Он озадаченно посмотрел на нее.
— Это Англия, — сказал он. — Старая, добрая, дождливая, скучная Англия, где плохо играют в крикет и подают теплое пиво. Это место не может быть опасным.
— Но оно стало опасным, Оскар, нравится нам это или нет. Темнота сгустилась здесь куда сильнее, чем над Изорддеррексом. И она учуяла тебя. От нее не убежишь. Она идет по твоему следу. И по моему, насколько я знаю.
— Но почему?
— Может быть, она думает, что ты можешь причинить ей вред.
— Да что я могу? Я ни черта не знаю.
— Но мы можем научиться, — сказала она, — Тогда, если уж нам придется умереть, мы, по крайней мере, не умрем в невежестве.
Глава 48
Несмотря на предсказание Оскара, Башня «Tabula Rasa» по-прежнему стояла на месте, и те немногие особенности, которые она имела, были затоплены солнцем, которое в четвертом часу дня палило с полуденным жаром. Его ярость отразилась и на деревьях, которые заслоняли Башню от дороги: их листья свисали с веток, словно маленькие посудные полотенца. Если где-то поблизости и прятались птицы, то они были слишком изнурены, чтобы петь.
— Когда ты была здесь в последний раз? — спросил Оскар у Юдит, когда они въехали на пустынную площадку.
Она рассказала ему о встрече с Блоксхэмом, надеясь, что ее смешные подробности отвлекут Оскара от его тревог.

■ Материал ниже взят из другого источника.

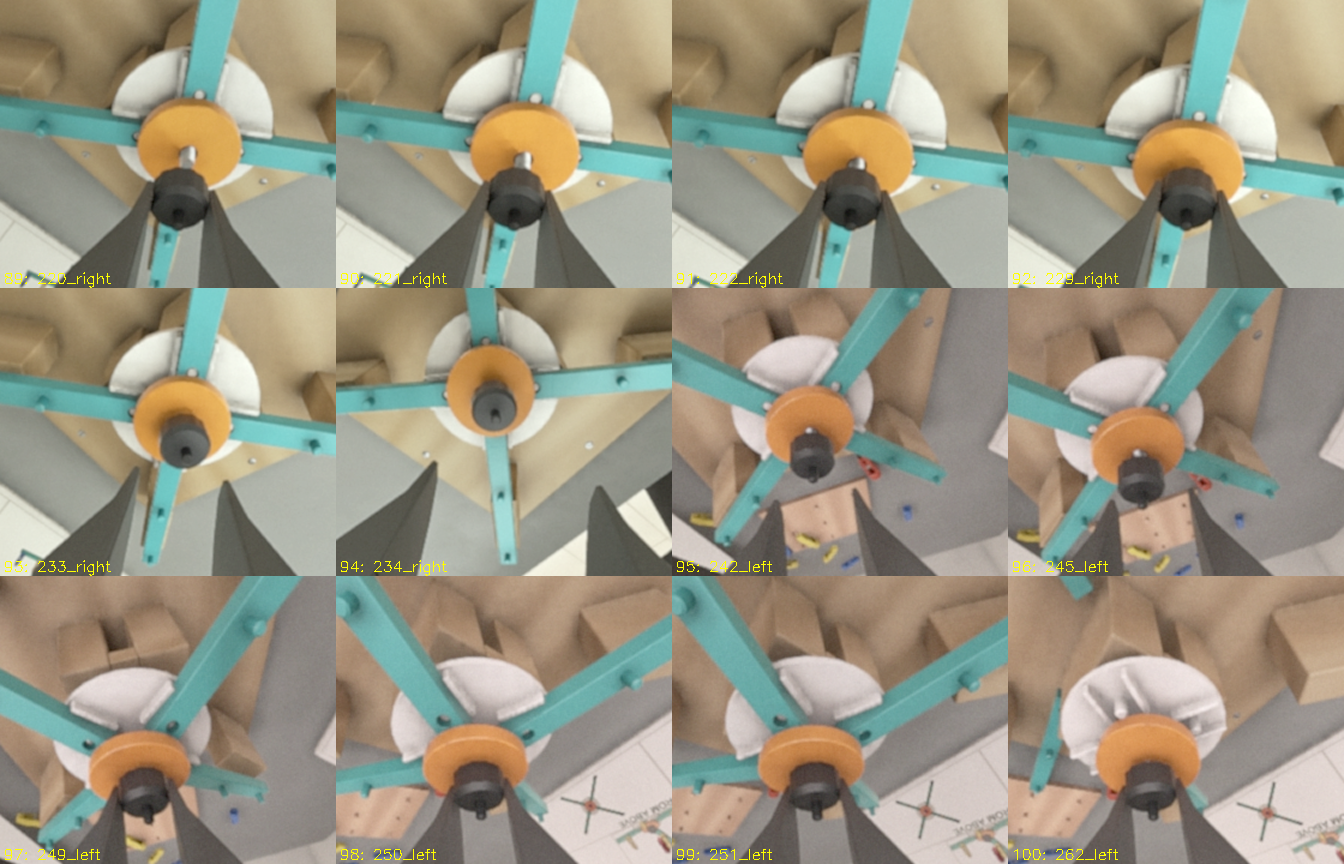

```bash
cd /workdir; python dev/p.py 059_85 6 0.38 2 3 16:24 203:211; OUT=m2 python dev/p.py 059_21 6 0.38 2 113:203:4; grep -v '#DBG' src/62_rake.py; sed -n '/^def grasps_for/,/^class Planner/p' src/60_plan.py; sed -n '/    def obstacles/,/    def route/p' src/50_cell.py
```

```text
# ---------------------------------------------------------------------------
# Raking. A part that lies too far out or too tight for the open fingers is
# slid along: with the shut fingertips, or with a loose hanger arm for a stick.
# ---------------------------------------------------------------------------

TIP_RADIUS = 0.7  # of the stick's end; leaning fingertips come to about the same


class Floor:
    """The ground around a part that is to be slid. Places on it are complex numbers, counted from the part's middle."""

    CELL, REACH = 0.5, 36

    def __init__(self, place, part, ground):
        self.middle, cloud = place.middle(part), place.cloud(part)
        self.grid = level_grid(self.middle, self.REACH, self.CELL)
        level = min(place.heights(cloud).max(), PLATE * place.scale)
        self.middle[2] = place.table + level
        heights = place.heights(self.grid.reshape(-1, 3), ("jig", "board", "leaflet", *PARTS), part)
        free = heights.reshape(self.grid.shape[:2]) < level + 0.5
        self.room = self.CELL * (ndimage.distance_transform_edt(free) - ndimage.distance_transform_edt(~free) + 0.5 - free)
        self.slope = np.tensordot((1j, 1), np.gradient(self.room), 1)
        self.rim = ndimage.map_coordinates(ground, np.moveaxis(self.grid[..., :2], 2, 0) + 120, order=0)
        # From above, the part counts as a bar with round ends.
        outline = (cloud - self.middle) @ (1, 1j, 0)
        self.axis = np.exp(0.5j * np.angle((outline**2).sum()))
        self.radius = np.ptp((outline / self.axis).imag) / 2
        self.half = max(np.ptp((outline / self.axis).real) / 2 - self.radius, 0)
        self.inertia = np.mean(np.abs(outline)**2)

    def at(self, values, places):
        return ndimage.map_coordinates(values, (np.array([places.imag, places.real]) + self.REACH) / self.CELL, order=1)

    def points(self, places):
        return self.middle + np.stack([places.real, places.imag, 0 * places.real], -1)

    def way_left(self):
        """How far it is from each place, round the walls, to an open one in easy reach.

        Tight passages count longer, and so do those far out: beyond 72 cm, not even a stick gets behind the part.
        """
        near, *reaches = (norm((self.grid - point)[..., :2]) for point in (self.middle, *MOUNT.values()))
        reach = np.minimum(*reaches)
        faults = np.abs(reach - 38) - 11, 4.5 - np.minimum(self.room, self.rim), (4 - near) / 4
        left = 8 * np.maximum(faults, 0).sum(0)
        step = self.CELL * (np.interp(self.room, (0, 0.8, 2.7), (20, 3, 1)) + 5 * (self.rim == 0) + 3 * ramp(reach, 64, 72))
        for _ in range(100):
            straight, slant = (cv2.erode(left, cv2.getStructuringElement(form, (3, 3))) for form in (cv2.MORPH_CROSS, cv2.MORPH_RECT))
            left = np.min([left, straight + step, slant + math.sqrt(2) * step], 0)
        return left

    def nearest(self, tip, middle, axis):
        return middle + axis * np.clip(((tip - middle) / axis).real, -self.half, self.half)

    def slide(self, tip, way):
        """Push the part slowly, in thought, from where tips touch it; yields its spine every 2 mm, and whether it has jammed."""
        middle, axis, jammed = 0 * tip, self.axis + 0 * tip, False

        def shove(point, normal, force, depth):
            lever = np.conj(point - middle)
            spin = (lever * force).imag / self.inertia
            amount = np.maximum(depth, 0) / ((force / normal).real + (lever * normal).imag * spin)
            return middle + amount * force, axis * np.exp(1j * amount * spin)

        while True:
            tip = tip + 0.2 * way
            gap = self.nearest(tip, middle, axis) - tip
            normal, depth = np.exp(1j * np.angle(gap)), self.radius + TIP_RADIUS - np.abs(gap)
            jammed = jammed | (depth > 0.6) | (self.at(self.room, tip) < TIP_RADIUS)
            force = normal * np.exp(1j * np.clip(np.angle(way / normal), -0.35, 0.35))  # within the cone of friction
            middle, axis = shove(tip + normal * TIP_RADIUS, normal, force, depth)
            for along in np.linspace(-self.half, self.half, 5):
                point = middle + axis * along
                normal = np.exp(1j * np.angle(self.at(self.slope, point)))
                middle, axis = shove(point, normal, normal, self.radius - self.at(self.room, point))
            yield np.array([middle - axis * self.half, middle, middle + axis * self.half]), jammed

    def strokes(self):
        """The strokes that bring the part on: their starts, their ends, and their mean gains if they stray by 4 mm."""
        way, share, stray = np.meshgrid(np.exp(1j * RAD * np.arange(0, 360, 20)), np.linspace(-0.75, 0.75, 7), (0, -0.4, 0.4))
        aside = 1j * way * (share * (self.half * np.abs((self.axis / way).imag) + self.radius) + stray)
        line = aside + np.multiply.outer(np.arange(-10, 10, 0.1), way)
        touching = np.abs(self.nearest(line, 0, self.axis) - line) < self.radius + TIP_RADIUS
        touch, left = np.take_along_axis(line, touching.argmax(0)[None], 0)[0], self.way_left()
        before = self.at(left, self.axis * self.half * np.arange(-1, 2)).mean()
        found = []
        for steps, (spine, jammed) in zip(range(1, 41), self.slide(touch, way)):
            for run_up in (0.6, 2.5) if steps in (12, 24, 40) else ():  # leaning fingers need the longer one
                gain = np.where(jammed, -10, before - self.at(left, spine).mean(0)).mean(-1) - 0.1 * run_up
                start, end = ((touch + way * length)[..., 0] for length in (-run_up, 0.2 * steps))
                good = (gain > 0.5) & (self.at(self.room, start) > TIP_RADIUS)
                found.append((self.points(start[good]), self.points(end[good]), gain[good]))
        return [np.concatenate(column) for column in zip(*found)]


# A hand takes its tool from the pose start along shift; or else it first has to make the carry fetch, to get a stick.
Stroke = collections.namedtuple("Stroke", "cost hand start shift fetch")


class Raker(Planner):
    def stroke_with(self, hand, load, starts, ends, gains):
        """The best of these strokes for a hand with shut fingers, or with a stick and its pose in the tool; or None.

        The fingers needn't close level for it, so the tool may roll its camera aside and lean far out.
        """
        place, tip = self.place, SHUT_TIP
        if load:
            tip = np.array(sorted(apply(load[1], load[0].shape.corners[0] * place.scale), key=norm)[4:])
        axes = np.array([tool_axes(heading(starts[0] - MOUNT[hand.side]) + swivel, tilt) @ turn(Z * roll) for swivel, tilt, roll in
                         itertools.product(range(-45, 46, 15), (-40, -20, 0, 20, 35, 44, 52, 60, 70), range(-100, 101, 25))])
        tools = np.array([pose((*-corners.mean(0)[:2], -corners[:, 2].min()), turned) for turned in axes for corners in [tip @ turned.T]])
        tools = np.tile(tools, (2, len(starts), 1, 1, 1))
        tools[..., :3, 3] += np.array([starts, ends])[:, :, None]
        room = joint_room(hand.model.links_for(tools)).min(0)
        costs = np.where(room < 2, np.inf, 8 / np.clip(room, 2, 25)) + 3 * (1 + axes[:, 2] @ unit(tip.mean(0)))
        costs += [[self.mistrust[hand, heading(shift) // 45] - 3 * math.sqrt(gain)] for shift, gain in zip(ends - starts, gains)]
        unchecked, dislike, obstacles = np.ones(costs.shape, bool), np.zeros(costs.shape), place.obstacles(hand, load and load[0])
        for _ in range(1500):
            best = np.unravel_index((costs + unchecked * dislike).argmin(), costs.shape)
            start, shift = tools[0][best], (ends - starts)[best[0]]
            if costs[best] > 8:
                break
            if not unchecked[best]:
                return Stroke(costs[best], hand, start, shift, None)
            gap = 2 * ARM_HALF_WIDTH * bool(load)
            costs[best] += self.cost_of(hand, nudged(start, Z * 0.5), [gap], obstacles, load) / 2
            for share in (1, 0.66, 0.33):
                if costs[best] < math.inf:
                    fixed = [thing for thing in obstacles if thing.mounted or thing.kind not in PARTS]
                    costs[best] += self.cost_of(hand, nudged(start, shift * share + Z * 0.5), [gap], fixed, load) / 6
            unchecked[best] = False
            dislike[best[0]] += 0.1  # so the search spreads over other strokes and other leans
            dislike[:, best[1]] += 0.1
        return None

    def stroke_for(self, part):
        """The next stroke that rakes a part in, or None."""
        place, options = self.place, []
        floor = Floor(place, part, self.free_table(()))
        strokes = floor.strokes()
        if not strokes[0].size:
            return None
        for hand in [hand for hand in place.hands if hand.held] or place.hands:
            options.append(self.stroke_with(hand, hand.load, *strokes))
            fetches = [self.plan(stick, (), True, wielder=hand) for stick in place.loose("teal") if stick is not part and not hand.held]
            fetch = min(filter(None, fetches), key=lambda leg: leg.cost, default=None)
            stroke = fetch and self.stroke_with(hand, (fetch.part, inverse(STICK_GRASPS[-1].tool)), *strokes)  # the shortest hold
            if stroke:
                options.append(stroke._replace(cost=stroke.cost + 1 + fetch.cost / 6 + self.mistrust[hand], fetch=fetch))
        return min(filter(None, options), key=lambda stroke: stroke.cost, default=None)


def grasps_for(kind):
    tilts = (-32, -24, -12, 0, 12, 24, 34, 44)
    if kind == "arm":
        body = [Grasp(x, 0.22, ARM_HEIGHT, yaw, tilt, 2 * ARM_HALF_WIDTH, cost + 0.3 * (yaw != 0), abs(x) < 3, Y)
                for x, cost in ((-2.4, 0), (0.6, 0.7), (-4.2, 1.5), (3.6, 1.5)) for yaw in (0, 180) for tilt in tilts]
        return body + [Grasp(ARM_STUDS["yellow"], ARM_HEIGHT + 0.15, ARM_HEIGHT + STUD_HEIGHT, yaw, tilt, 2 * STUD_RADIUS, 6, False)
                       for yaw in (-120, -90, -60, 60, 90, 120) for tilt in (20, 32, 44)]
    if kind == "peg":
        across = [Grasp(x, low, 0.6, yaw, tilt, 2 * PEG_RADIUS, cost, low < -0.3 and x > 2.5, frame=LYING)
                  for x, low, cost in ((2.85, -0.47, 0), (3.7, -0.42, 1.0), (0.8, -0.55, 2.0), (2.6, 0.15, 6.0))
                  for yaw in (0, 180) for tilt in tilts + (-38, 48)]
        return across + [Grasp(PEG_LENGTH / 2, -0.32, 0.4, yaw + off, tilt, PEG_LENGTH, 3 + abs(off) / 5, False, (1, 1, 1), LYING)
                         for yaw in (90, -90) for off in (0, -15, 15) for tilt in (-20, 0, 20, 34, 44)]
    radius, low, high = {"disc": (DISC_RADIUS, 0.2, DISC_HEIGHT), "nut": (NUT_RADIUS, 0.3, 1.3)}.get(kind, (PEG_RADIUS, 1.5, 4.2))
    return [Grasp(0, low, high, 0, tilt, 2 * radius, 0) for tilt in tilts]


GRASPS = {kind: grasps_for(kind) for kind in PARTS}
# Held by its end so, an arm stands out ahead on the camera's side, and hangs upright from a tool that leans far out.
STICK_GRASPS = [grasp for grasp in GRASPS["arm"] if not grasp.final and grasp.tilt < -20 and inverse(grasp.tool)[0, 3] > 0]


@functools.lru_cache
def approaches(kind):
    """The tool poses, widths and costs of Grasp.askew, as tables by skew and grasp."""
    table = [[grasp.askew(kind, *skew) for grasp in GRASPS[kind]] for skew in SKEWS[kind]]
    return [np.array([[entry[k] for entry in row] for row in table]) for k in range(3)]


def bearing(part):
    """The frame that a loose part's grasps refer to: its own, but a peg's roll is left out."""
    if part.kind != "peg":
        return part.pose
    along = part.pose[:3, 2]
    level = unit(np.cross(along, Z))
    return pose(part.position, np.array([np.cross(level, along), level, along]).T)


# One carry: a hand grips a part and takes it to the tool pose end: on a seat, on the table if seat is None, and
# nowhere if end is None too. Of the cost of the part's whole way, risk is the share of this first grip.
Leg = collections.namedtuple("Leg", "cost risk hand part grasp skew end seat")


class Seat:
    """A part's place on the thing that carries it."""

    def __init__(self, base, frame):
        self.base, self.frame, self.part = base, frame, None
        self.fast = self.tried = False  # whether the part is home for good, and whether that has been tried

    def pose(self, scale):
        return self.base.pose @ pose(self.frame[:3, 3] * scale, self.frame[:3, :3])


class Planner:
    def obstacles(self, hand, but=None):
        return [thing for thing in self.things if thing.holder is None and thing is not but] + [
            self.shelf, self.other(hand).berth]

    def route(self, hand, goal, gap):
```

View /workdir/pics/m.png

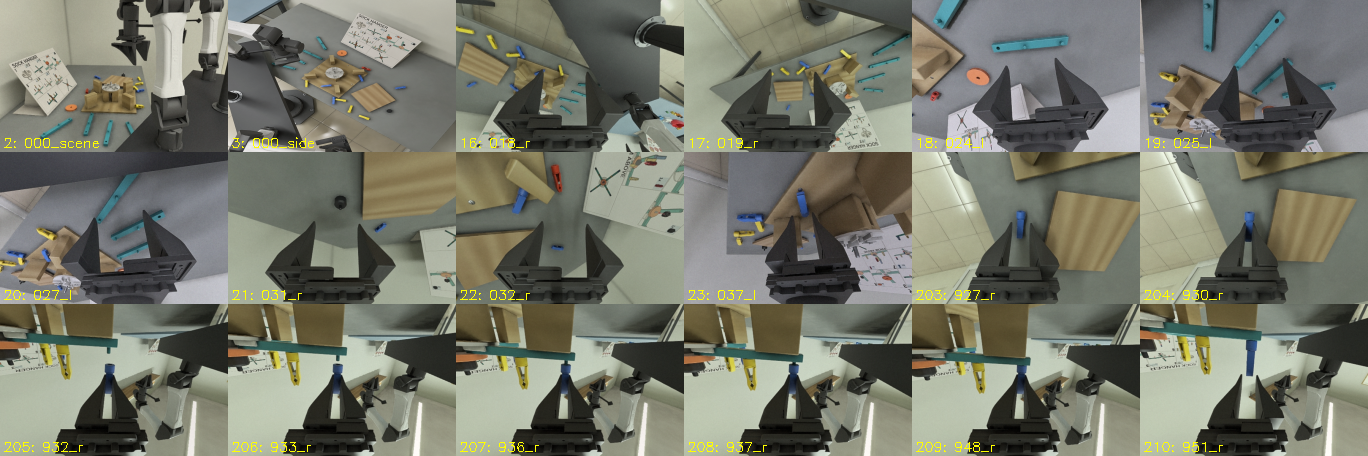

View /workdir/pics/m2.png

— Я никогда не любил Блоксхэма, — сказал Оскар. — Он всегда был под завязку набит только самим собой. По правде говоря, это относится ко всем нам… — Он стих и с энтузиазмом человека, приближающегося к виселице, вылез из машины и повел ее к главному входу.
— Сигнализация не звенит, — сказал он. — Если внутри кто-то есть, то он проник с помощью ключа.
Он вынул из кармана связку ключей и выбрал один.
— Ты уверена, что это благоразумно? — спросил он ее.
— Да.
Смирившись со своей долей, он открыл дверь и после секундного колебания двинулся внутрь. В вестибюле было холодно и сумрачно, но прохлада только придала Юдит энергии.
— Как нам попасть в подвал? — спросила она.
— Ты хочешь сразу отправиться туда? — спросил он. — А не лучше ли нам сначала проверить верхний этаж? Там может кто-то быть.